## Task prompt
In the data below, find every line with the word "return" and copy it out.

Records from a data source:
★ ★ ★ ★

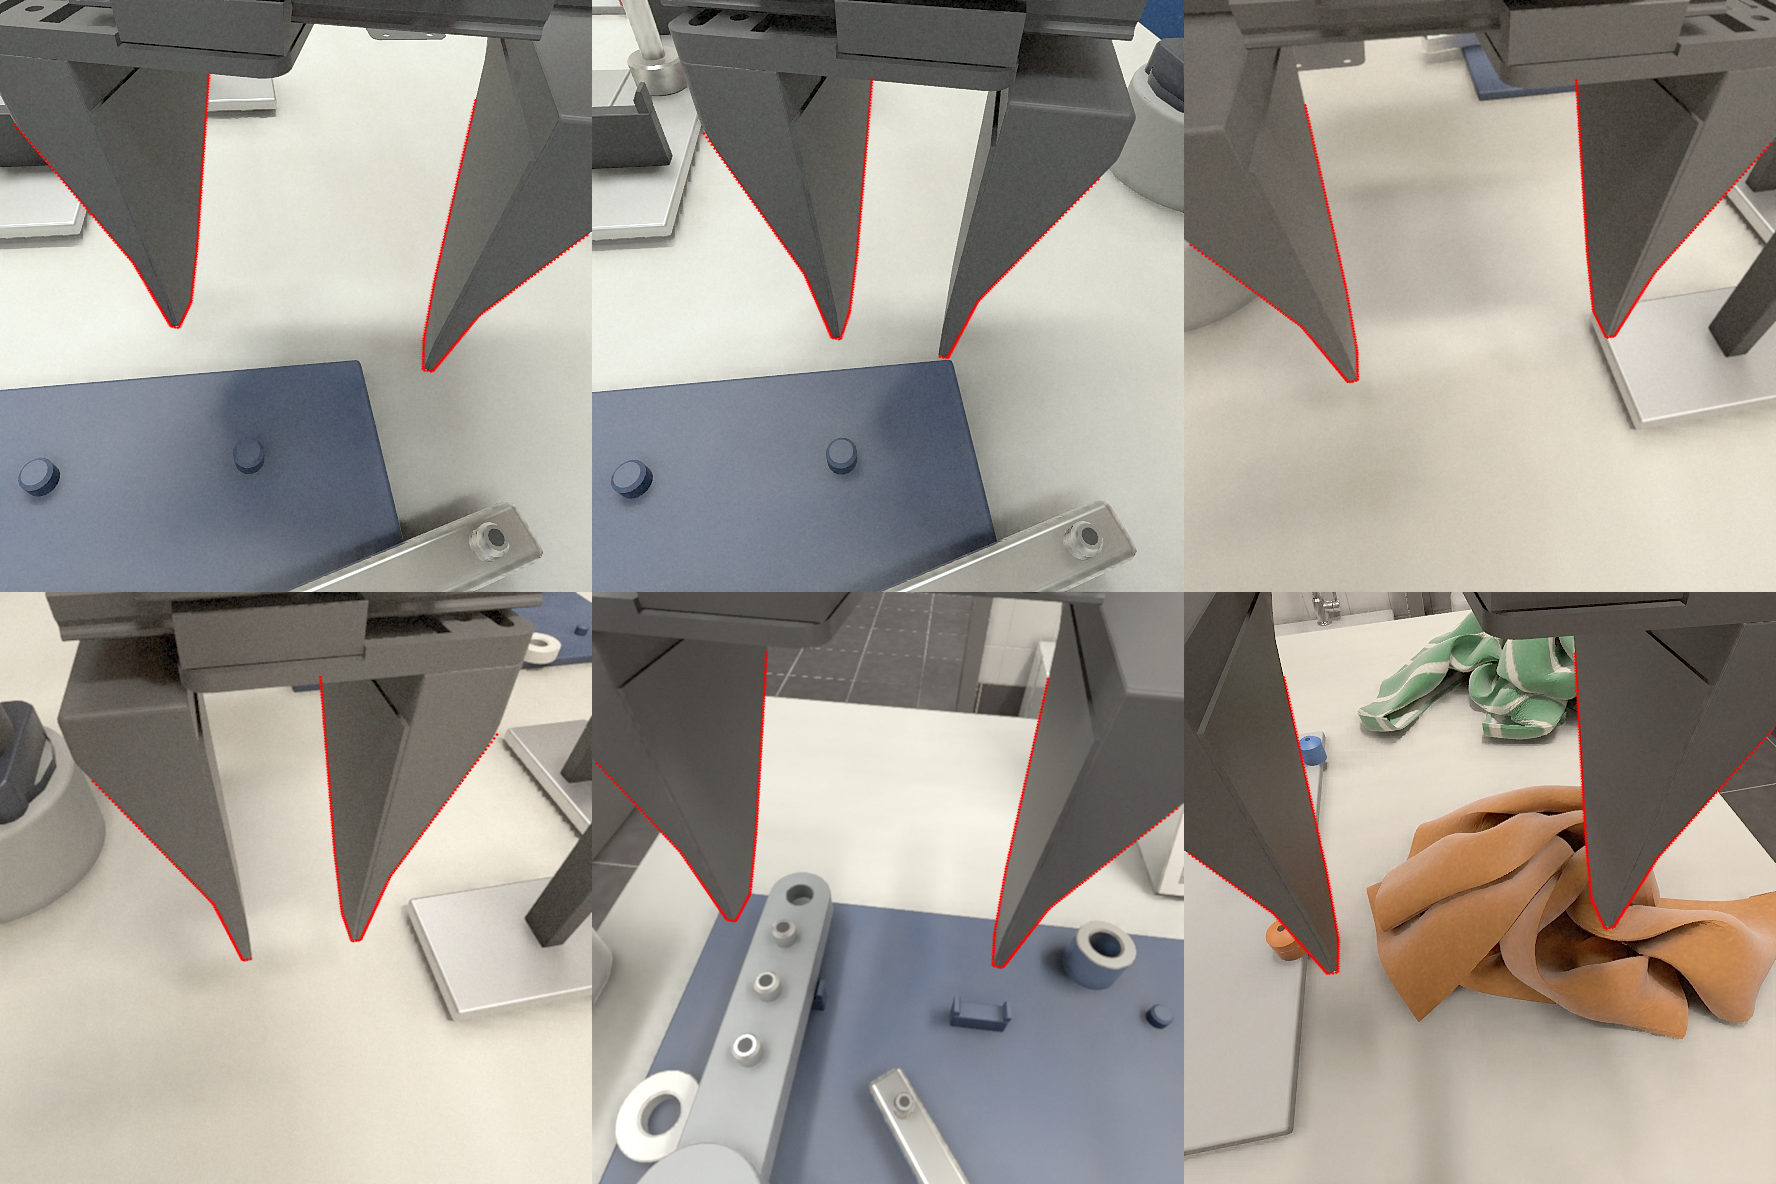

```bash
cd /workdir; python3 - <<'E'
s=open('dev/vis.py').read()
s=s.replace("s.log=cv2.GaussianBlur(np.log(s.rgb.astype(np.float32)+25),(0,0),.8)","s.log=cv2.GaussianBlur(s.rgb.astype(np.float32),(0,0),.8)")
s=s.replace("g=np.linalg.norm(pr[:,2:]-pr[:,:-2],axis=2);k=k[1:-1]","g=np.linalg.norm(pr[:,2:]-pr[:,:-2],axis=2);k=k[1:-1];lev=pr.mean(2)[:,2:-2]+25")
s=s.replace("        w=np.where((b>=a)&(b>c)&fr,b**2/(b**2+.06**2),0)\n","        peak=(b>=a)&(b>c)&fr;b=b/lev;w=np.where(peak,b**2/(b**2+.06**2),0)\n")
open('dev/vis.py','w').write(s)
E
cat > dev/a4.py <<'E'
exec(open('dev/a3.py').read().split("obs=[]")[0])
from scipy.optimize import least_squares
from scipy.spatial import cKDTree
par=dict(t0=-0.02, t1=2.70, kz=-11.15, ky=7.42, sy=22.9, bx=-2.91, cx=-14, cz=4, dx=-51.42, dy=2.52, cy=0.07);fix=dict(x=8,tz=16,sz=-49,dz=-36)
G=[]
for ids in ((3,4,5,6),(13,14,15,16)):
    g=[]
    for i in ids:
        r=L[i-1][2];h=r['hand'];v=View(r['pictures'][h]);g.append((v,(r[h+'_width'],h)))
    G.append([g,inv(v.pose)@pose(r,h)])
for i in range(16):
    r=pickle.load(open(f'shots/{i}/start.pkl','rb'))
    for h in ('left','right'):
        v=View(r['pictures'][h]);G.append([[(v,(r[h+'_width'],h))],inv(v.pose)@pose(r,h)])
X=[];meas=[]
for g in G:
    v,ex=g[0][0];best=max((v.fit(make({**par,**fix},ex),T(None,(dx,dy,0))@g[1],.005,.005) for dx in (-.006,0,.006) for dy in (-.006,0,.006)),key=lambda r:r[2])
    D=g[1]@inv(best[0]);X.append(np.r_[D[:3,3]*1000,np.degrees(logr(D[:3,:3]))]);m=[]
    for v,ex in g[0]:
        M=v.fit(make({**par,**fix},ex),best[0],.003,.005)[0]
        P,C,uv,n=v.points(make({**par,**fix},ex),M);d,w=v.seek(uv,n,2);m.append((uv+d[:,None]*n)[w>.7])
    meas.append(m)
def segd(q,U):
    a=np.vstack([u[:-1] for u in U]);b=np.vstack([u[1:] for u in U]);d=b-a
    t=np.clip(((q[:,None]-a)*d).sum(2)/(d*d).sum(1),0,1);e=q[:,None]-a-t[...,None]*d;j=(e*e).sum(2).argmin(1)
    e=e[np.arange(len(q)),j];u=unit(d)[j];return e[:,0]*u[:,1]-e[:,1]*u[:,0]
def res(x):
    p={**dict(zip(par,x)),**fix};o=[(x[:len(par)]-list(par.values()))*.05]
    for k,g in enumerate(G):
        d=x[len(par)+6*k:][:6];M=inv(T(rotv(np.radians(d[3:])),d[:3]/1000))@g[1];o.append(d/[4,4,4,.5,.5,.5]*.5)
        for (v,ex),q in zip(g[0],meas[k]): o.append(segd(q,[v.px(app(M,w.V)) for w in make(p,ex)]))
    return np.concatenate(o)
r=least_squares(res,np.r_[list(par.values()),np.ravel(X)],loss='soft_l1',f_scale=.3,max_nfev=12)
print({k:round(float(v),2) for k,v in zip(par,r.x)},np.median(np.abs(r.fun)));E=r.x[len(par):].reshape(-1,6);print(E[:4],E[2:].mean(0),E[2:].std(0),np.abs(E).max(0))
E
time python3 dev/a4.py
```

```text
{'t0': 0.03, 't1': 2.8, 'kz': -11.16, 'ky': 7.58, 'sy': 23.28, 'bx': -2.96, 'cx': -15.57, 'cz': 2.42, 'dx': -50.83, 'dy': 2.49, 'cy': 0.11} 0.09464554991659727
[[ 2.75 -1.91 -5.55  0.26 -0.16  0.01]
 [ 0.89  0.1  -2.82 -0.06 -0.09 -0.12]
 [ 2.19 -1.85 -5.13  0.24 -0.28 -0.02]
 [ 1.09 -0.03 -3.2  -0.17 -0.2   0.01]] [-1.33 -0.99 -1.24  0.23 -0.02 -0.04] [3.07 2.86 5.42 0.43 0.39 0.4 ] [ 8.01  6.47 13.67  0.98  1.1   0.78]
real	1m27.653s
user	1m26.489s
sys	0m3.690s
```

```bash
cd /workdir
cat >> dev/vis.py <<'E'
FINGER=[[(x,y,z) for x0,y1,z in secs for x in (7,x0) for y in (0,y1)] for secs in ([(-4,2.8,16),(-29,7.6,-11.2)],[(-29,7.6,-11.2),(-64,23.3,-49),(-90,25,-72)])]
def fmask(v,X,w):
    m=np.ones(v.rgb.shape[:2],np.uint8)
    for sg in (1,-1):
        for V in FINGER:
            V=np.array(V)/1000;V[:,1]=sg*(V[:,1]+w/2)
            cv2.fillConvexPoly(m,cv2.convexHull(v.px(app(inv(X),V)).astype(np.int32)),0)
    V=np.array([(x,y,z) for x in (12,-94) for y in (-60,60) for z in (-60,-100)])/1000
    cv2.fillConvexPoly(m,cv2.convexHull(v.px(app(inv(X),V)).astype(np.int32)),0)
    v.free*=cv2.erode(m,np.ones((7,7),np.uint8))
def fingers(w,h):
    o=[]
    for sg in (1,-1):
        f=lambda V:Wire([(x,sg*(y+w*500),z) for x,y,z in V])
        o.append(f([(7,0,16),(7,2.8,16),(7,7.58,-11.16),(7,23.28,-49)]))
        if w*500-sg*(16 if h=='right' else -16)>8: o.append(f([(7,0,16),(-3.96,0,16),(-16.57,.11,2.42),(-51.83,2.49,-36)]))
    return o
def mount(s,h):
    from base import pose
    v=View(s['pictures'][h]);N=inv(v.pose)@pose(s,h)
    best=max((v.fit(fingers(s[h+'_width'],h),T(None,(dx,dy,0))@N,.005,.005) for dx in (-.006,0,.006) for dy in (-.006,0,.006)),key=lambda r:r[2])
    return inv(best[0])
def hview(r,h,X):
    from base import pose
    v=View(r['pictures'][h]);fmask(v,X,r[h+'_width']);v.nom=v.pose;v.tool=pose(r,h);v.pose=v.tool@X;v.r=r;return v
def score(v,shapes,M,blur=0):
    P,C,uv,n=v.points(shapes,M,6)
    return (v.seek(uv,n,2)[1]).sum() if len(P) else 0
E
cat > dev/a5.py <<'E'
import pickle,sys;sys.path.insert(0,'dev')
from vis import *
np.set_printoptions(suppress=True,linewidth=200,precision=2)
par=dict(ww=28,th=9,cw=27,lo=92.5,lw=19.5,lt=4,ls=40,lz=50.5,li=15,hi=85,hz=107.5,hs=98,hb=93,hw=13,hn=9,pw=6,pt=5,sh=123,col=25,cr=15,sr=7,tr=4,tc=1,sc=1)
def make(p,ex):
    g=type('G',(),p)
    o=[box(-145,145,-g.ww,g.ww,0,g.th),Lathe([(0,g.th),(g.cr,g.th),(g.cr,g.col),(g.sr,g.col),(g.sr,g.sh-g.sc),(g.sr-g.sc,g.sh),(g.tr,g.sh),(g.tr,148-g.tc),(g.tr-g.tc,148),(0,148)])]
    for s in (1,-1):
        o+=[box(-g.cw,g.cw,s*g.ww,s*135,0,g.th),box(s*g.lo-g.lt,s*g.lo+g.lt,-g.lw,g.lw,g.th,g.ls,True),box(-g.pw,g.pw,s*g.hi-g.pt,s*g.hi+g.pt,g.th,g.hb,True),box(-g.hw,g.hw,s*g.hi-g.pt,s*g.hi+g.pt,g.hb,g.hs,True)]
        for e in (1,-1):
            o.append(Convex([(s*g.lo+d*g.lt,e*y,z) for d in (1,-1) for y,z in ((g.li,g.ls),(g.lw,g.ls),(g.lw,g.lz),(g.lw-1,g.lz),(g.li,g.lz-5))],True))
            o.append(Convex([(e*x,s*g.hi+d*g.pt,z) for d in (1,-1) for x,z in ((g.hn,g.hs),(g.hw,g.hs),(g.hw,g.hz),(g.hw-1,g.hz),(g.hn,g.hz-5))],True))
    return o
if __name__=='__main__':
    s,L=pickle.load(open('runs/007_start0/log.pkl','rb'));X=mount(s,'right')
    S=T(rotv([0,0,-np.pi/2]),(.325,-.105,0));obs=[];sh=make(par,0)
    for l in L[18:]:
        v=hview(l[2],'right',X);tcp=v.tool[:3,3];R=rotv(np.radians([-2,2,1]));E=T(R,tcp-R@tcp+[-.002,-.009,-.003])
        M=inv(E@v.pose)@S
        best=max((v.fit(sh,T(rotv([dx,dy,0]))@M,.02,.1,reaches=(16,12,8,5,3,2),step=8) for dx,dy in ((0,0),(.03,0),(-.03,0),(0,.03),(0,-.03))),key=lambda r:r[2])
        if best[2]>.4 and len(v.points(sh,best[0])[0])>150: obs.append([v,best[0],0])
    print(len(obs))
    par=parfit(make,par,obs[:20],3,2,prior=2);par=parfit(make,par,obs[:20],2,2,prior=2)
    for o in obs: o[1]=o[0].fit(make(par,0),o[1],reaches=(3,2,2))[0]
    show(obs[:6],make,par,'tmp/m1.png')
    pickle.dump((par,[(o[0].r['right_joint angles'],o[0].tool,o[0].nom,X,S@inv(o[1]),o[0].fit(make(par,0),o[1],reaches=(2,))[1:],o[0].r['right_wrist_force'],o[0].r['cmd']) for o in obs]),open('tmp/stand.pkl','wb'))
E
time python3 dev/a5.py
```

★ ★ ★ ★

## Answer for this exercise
    e=e[np.arange(len(q)),j];u=unit(d)[j];return e[:,0]*u[:,1]-e[:,1]*u[:,0]
    return np.concatenate(o)
    return o
    return inv(best[0])
    v=View(r['pictures'][h]);fmask(v,X,r[h+'_width']);v.nom=v.pose;v.tool=pose(r,h);v.pose=v.tool@X;v.r=r;return v
    return (v.seek(uv,n,2)[1]).sum() if len(P) else 0
    return o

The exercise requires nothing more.